También se inclina por la dirección espiritual, que hace bien, y por dar excelentes consejos a la gente, aunque a veces se alargue demasiado, sobre todo cuando habla por teléfono. Conocemos su rectitud moral y su celo que le lleva a buscar sólo el bien de las almas, y los frutos de su ministerio se pueden ver. Bien podría ser nombrado superior de uno de nuestros seminarios”.

Misionero del mundo

La vida misionera del P. Alberto abarcó desde América hasta África, pasando por Europa y Asia. Comenzó en Ecuador. De 1955 a 1969 estuvo en Quinindé como superior local. Trabajó bien, hasta el punto de que una nota dice: “¡Cuánto hizo en esa primera misión en Quinindé, que transformó de un pantano a una ciudad con hospital, escuelas, aserradero, cooperativa de ahorro y crédito, etc.! Fue capaz de convertirse en un manitas, convirtiéndose en el punto de referencia para las decisiones que había que tomar, las situaciones difíciles que había que arreglar con el bien, pero también con unos cuantos “pinchazos” benévolos.

Hablando de golpes, un día el Padre se enfrentó a dos personas que querían matarse. Cogió al que iba a misa todos los domingos por el brazo y le dio una sonora bofetada para calmarlo. Me dijo: ‘Incluso aceptaré una bofetada tuya, pero el otro debe pagarla’. Entonces el Padre le dio otro, diciendo: ‘Este es para recordarte que como cristiano debes perdonar. Y todos se fueron a casa tranquilos. En resumen, el P. Alberto tenía sus propios métodos de apostolado, pero eran eficaces. Podemos decir que la suya fue una vida pionera con el obispo Barbisotti y con el primer grupo de combonianos que llegó a la zona.

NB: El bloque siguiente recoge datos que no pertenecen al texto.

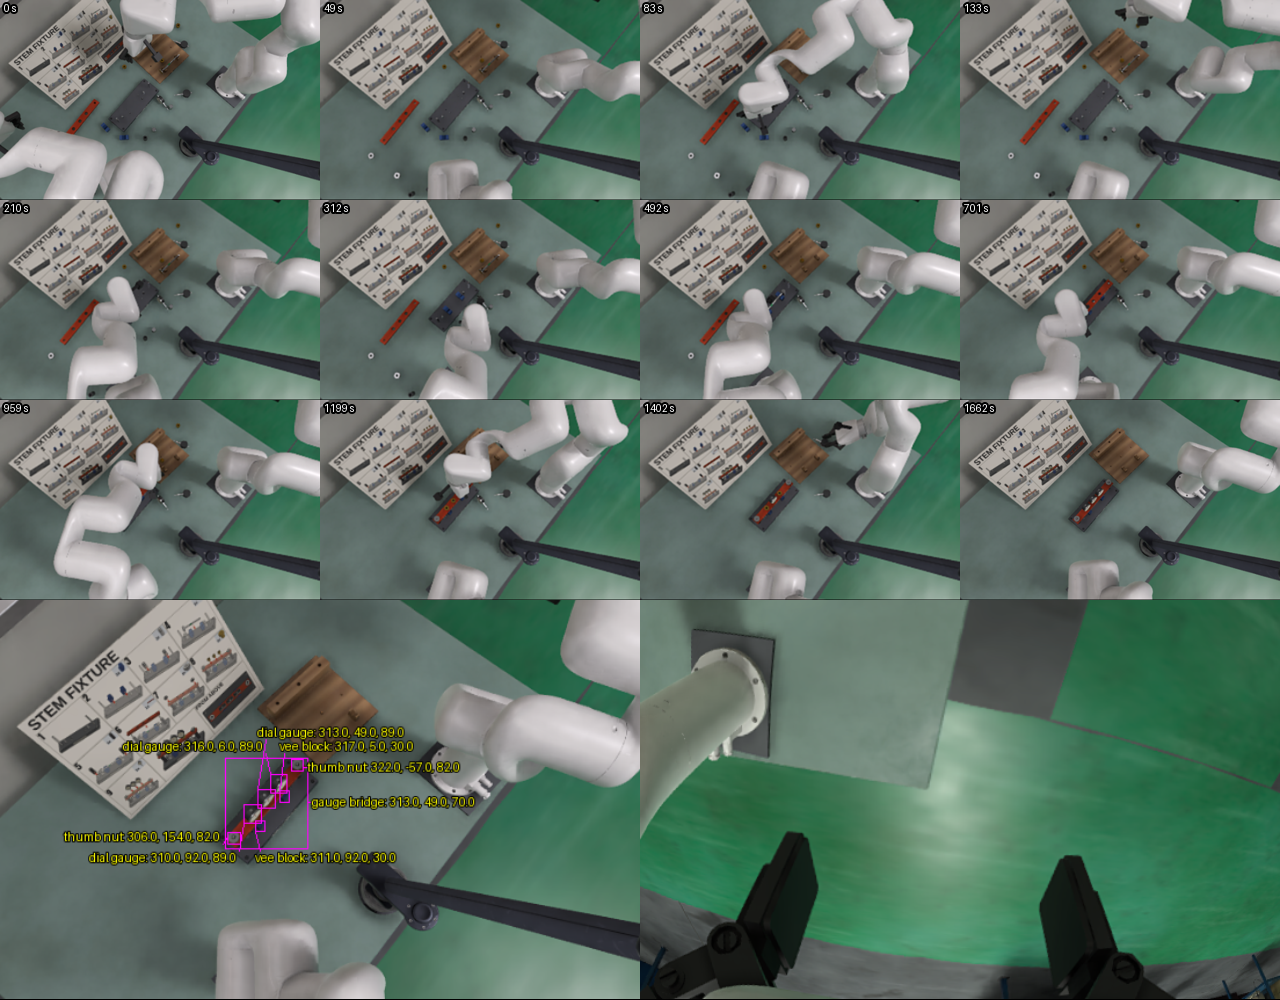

Cuando la noticia de la muerte del padre Alberto llegó a la ciudad de Quinindé, ésta se conmovió. En su sufragio se celebraron varias santas misas en la iglesia y en la escuela que fundó. En la tarde del 25 de abril se reunió la comunidad parroquial, con numerosos profesores y alumnos de todas las escuelas de la ciudad, representantes del hospital que lleva su nombre y de la cooperativa de ahorro y crédito.

En la misa, presidida por el Provincial, se recordó que el P. Alberto fue un hombre de Dios, enamorado de la gente, siempre servicial y alegre, que supo mirar y esperar el futuro de esta ciudad. Quinindé debe mucho al trabajo que este auténtico comboniano realizó allí durante 18 años. En el entusiasmo general, también se habló de recoger datos para una futura biografía suya, y se decidió dedicarle una nueva obra social, que será una residencia para niños de la calle.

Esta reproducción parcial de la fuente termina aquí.